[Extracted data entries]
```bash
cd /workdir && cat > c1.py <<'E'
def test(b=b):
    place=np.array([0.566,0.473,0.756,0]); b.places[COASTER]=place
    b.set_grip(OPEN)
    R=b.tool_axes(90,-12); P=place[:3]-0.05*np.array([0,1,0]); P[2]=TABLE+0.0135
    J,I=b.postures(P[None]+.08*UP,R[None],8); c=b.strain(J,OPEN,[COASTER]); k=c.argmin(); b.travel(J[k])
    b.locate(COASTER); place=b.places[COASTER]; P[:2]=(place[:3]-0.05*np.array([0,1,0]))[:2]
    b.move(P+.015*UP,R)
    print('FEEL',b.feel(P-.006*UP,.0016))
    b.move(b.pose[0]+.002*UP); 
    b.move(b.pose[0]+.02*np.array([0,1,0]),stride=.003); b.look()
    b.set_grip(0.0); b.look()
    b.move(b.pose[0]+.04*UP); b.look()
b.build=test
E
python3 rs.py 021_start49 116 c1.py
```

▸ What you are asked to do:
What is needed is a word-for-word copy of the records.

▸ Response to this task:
```bash
cd /workdir && cat > c1.py <<'E'
def test(b=b):
    place=np.array([0.566,0.473,0.756,0]); b.places[COASTER]=place
    b.set_grip(OPEN)
    R=b.tool_axes(90,-12); P=place[:3]-0.05*np.array([0,1,0]); P[2]=TABLE+0.0135
    J,I=b.postures(P[None]+.08*UP,R[None],8); c=b.strain(J,OPEN,[COASTER]); k=c.argmin(); b.travel(J[k])
    b.locate(COASTER); place=b.places[COASTER]; P[:2]=(place[:3]-0.05*np.array([0,1,0]))[:2]
    b.move(P+.015*UP,R)
    print('FEEL',b.feel(P-.006*UP,.0016))
    b.move(b.pose[0]+.002*UP); 
    b.move(b.pose[0]+.02*np.array([0,1,0]),stride=.003); b.look()
    b.set_grip(0.0); b.look()
    b.move(b.pose[0]+.04*UP); b.look()
b.build=test
E
python3 rs.py 021_start49 116 c1.py
```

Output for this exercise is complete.